While it’s wrong to go outside of the division for analysis, you would tend to figure that a man who twice dominated heavyweight legend Jack Dempsey was a helluva light heavyweight–and you’d be right. He only lost once in an 86-bout career in as forgivable a setback as there is: a decision loss to super-legend Harry Greb. He would avenge that loss 4 times. Beat countless contenders, including wins over Hall of Fame light heavyweights Tommy Loughran and Georges Carpentier. A thoughtful pugilist, Tunney was one of the best pure boxers of all time.

5. Bob Foster (1961-1978):

You could make a case for Foster being ranked lower. But tipping the scale in Foster’s favor is the fact that he didn’t merely beat his challengers, he wiped them off the face of the earth. The spidery and immense-hitting Foster got off to a somewhat-slow start, fighting against heavyweights, something he was never good at. But once he settled into his groove, he was as formidable a force ever seen at this weight. Knocked out Hall of Famer Dick Tiger in 4 brutal rounds to win the world title in 1968. He would retire as champion in 1974, after winning 14 title bouts. While the era he dominated is not considered one of the best, it is his long string of dominance that effectively prevented anyone from being able to thrive during that period. Foster was one of the purest punchers to ever fight.

6. Michael Spinks (1977-1988):

The hard punching, awkward, and deceivingly-tough Spinks only lost his final bout, in a distinguished career that saw him achieve more than most guys on this list, including becoming the first reigning light heavyweight champion to successfully annex heavyweight honors. It was his work at light heavyweight, however, that puts him in rarified air. Spinks cleaned up on the tail end of a glorious light heavyweight era, scoring wins over Murray Sutherland, Yaqui Lopez, and Marvin Johnson, before winning his first belt over talented Eddie Mustafa Muhammad. Made defenses over talented contenders like Vonzell Johnson, Mustafa Wassaja, Jerry Celestine, Johnny Davis, Oscar Rivadaneyra, Eddie Davis, and others.
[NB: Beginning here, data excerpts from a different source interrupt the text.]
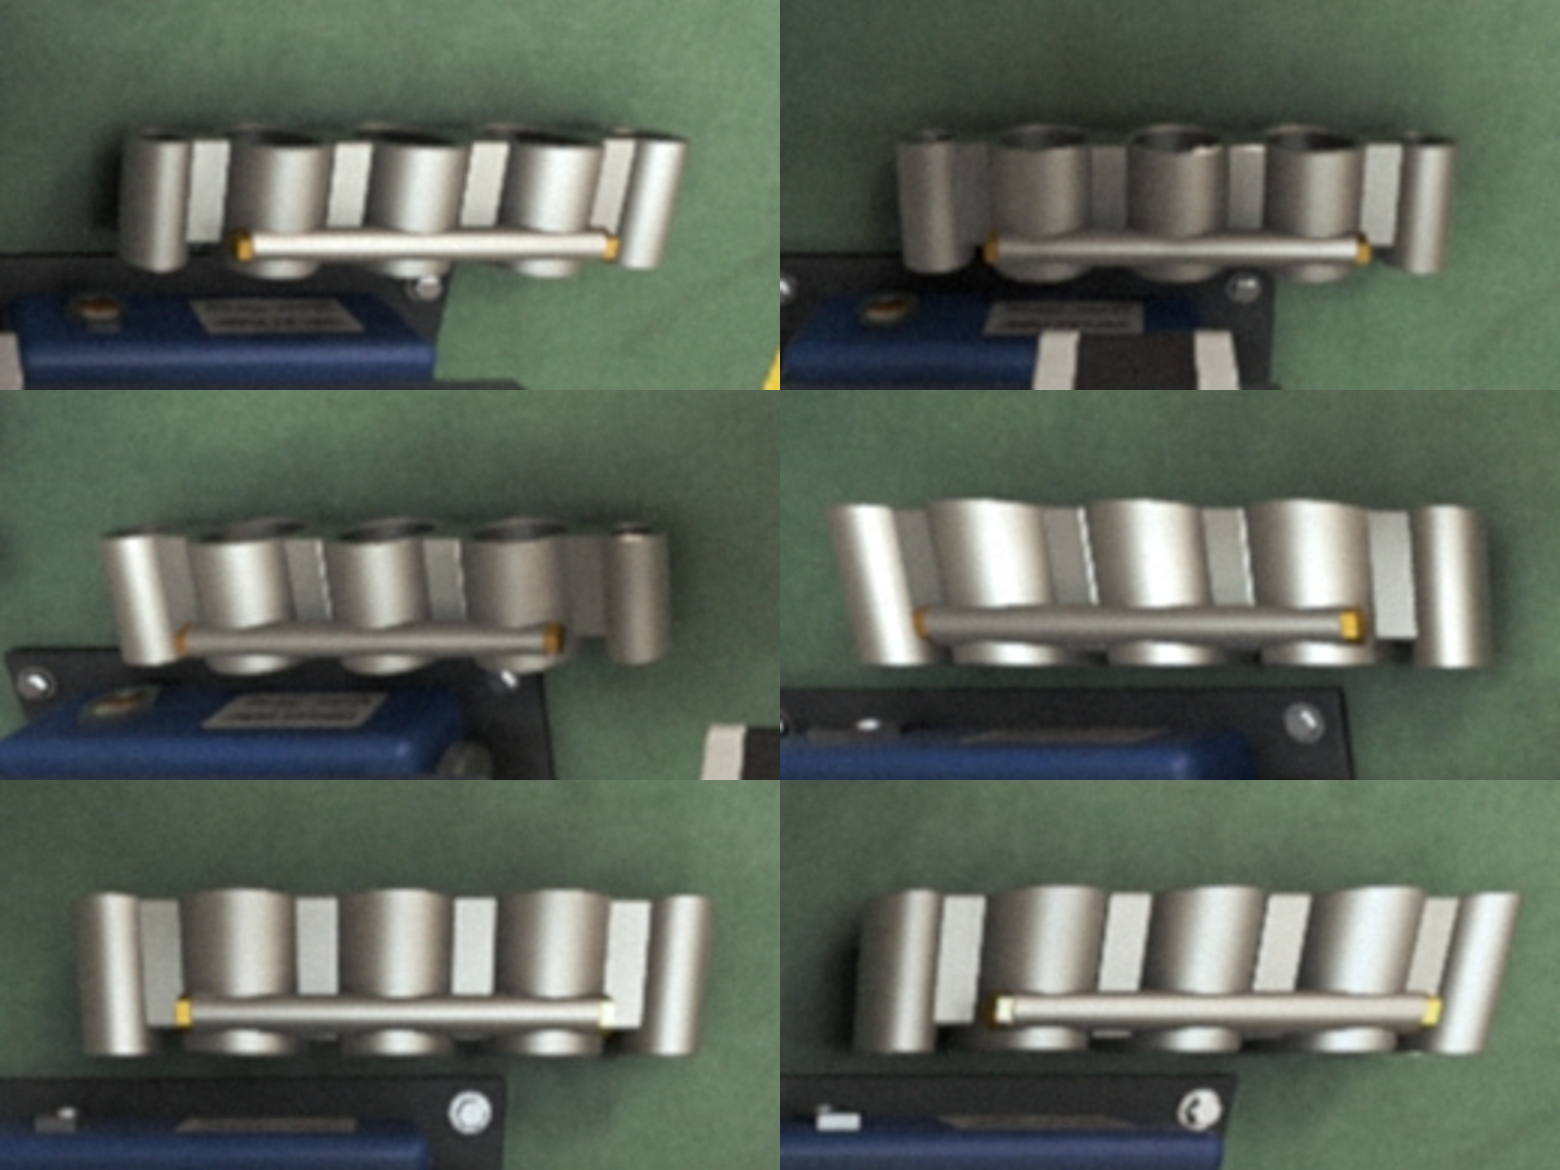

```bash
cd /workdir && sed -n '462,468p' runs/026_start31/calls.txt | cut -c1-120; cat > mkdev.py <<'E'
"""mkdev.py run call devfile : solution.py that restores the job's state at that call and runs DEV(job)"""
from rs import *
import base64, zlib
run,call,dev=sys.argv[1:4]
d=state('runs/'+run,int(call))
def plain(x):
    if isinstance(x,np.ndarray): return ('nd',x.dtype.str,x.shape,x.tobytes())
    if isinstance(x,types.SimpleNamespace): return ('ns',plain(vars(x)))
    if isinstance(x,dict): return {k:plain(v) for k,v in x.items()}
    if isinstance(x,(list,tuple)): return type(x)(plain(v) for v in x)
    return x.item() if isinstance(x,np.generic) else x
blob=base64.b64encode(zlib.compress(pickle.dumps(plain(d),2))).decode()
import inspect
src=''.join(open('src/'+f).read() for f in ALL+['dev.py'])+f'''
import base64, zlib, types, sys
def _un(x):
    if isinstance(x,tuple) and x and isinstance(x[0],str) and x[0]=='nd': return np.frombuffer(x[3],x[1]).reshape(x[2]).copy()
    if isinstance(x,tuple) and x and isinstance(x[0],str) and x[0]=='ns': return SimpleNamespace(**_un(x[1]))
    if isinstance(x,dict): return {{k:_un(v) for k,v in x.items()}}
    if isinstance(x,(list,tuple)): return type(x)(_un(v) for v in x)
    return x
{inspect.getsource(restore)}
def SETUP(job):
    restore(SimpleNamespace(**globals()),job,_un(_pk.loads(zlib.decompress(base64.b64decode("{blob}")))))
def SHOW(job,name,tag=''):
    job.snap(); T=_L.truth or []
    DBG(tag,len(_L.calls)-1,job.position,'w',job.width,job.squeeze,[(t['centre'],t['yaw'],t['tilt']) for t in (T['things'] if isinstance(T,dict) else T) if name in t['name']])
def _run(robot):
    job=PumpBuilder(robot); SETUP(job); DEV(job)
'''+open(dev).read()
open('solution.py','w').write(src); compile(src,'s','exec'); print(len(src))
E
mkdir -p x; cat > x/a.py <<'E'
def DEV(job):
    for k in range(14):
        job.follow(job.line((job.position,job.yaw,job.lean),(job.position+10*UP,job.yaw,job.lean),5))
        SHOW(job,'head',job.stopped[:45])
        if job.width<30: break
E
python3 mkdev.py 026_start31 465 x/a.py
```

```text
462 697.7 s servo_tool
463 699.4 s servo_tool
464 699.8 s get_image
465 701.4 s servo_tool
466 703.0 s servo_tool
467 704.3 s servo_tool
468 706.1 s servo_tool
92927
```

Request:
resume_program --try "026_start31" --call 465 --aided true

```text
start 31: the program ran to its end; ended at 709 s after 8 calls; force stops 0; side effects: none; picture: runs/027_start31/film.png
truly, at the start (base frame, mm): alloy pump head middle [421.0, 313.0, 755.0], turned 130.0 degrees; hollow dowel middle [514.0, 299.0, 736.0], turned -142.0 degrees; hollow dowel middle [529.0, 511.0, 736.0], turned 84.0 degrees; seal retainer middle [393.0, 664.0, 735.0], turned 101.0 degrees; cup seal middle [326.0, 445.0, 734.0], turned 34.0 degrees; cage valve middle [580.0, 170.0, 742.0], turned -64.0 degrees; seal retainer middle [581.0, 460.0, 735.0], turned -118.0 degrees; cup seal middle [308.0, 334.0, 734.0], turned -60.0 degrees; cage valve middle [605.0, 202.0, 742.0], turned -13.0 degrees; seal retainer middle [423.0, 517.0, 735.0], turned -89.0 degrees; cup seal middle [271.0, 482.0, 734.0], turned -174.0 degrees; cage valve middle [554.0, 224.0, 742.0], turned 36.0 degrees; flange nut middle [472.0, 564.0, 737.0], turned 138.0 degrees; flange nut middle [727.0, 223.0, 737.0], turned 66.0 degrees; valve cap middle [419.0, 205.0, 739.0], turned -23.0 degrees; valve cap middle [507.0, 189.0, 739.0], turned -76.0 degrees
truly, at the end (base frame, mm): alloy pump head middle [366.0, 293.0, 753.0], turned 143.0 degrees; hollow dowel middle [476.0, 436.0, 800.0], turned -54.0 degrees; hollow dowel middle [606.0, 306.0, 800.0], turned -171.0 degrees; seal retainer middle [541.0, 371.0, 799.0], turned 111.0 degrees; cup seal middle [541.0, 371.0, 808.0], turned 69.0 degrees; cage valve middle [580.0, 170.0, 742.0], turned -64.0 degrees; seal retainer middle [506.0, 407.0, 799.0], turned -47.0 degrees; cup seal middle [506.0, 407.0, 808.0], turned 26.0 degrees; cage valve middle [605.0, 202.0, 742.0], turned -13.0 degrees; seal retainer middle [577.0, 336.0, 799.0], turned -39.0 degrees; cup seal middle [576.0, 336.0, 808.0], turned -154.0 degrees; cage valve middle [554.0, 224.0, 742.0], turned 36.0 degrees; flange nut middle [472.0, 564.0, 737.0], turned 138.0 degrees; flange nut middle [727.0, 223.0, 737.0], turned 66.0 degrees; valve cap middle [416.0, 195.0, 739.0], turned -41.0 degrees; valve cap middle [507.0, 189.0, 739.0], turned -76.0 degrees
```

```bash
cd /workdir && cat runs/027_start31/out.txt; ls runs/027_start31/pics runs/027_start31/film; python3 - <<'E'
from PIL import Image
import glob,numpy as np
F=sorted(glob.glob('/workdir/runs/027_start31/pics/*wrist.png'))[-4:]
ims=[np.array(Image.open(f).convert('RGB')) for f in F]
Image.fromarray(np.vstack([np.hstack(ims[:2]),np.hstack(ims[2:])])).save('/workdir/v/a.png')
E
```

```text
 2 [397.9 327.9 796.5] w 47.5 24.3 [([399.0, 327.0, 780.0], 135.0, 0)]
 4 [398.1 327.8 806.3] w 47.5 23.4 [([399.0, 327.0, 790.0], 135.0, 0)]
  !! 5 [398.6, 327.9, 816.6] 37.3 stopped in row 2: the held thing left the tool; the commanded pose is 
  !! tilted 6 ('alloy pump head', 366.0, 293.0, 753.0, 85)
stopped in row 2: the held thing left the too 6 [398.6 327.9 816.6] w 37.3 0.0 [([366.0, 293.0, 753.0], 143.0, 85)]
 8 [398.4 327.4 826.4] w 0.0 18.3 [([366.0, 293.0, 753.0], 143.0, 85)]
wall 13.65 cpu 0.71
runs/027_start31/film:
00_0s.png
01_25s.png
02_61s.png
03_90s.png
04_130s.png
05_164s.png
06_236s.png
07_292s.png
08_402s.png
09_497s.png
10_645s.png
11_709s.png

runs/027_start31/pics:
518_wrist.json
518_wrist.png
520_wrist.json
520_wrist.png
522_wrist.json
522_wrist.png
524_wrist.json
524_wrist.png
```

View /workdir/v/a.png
Scored a key unification win over Dwight Muhammad Qawi just a short time after his wife died, as he entered the ring in tears. His right-hand, known as the Spinks Jinx, was one of the most powerful weapons ever wielded at 175.

7. Billy Conn (1934-1948):

Again, it’s wrong to venture outside the division for evidence, but it’s hard to not let the fact that a 169-pound Conn almost beat a peak Joe Louis resonate in one’s analysis. The cunning, tough, cat-quick, and hard-edged “Pittsburgh Kid” came up the hard way, earning his chops against the best in the business, before settling into a long period of brilliance, beating light heavyweight Hall of Famers Fred Apostoli and Gus Lesnevich. Also beat top contenders, former champions, and Hall of Famers like Fritzie Zivic, Vince Dundee, Teddy Yarosz, Young Corbett III, Solly Krieger, and countless more players at 175.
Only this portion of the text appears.